MIXOLOGY

Mixology

By Adrian Matejka

Reviewed by Jorge Antonio Vallejos

I remember hearing the compliment of compliments in terms of writing a couple of years ago.  It was about Nobel Prize winner Orhan Pamuk.  A writer (whose name I can’t remember) at the International Festival of the Authors in Toronto said of Pamuk, “I don’t need to go to Turkey, Orhan Pamuk has already taken me there.” 

As a traveler I would dispute that statement. 

As a writer I was impressed, and I quickly looked into who this writer of writers, Orhan Pamuk, was.

Good writing takes you places.  Adrian Matejka, author of Mixology, winner of the National Poetry Series 2008 (USA), takes you into his life as a mixed-race man. 

As a mixed-race person myself, I felt at home.

Do The Right Thing, a poem about Matejka meeting famed Black director Spike Lee, is a punch in the gut.  If you know film the name attracts you.  If you know of Spike Lee, you know he’s intense. 

In Do The Right Thing (the poem) Lee does nothing but wrong!

After a dispute over merchandise at a Black Expo—Matejka challenging Lee over a “Free South Africa” t-shirt—the famed director barks:

Why you care?  You ain’t even black.

An expo goer follows by saying, Damn Spike, that ain’t right.

Matejka ends by describing his ill feelings at that moment as “the missed free throw feeling in my chest.”

You’re never enough as a mixed-race person.  One group says you look more like this, another group says you sound more like that, all groups bounce your identity around like a pinball in a never-ending game.

As a person who on many occasions has not been Arab enough, South American enough, Indigenous enough, Chinese enough, Matejka had me freeze like pressing pause on a Michael Jordan highlight.  Book in hand, lungs in my throat, eyes glued to Lee’s words, Matejka took me to the Black Expo and back to memories of being surrounded by ‘my peoples’ in different settings—those “you ain’t even” settings.

Matejka’s clever word-play in the choice of his title couldn’t have been done better.  The poet starts with Lee being surrounded by fans; he includes the title of the poem as the title of the film, “Fresh off seeing Do The Right Thing”; he shows his strength via challenging an icon; and he shows the weakness in Lee’s attempt to uphold status via tearing down Matejka’s identity. 

Do The Right Thing is a brave poem, and bravery is often needed when doing what’s right.
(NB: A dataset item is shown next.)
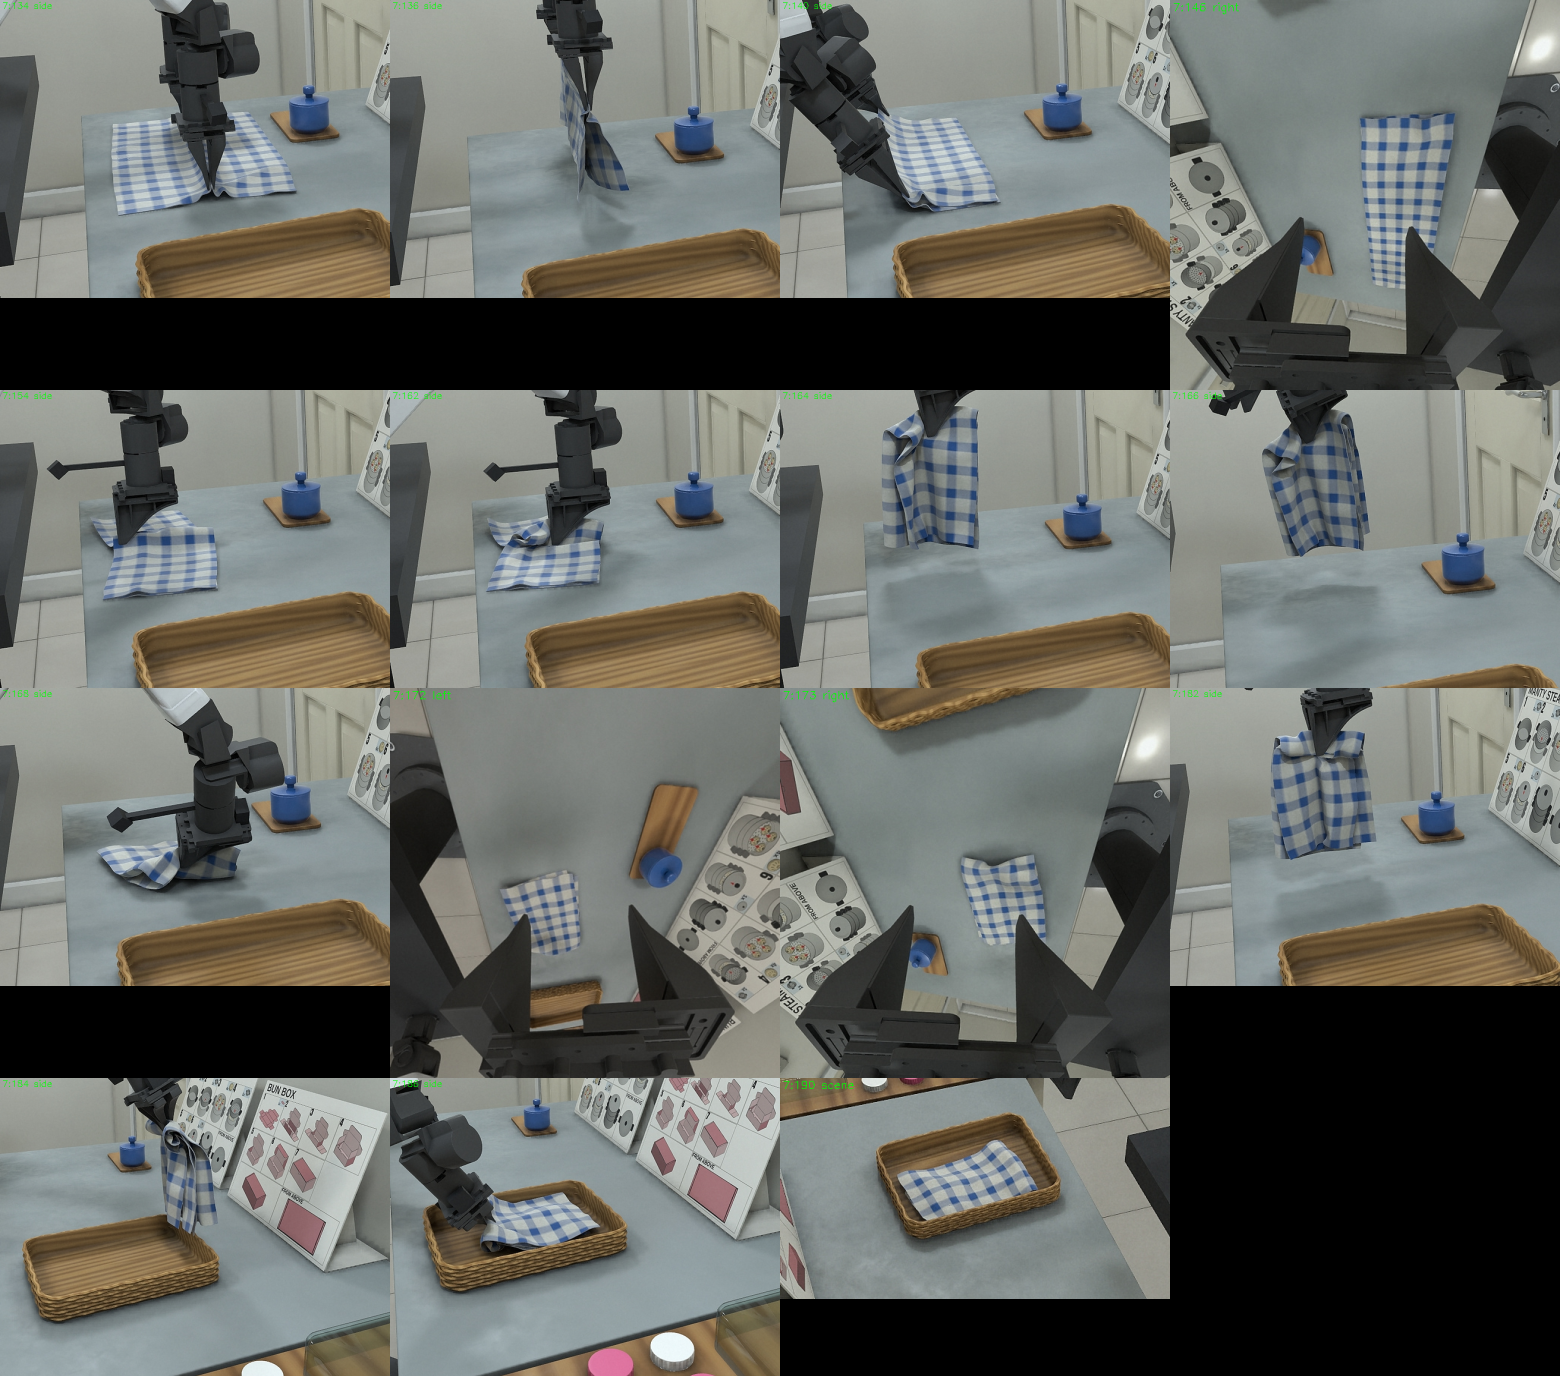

Two lines too long of being a sonnet, Matejka’s song of pain is felt every time I read it.  The first time my eyes absorbed Matejka’s words I was KO’d by a punch I didn’t see.  Now, as I read Matejka’s poem over and over (countless times in the two years I’ve owned Mixology), every couplet is a jab leading to the final blow that lays me flat.

Race, as is mentioned above, is central to Mixology.  Powerful lines throughout the book leave you thinking about Matejka, race in America, and the life of a mixed race person:

1. marrying white, creating a child of stuttered pigmentation from disco and chalk

2. Being of color in Texas is to wake stressed from being.

3. Bad to be black, worse to be a mixed indetermination.

4. In Texas, cornrows are landscaping.

5. Mulatto Shakedown: your daddy was a black man and your momma was white 

Wow!

Each line can be the subject for an essay.

Each line represents past, present, and future.

Each line is a sad truth.

Matejka mixes music (Blues, Hip Hop, Rock and Roll), politics, race, and identity.  Mixology is a cocktail that is bitter sweet; a song you replay even though it brings tears to your eyes; a book you want to tear up but can’t put down.

Mixed-race or not, Matejka, like Pamuk, takes you into his world and shows you what it’s like; the first line of the book describes what you’ll experience when reading Mixology:

Today, I’m assimilating like margarine into hotcakes.

Tune into Black Coffee Poet Wednesday February 22, 2012 for an inclusive interview with Adrian Matejka.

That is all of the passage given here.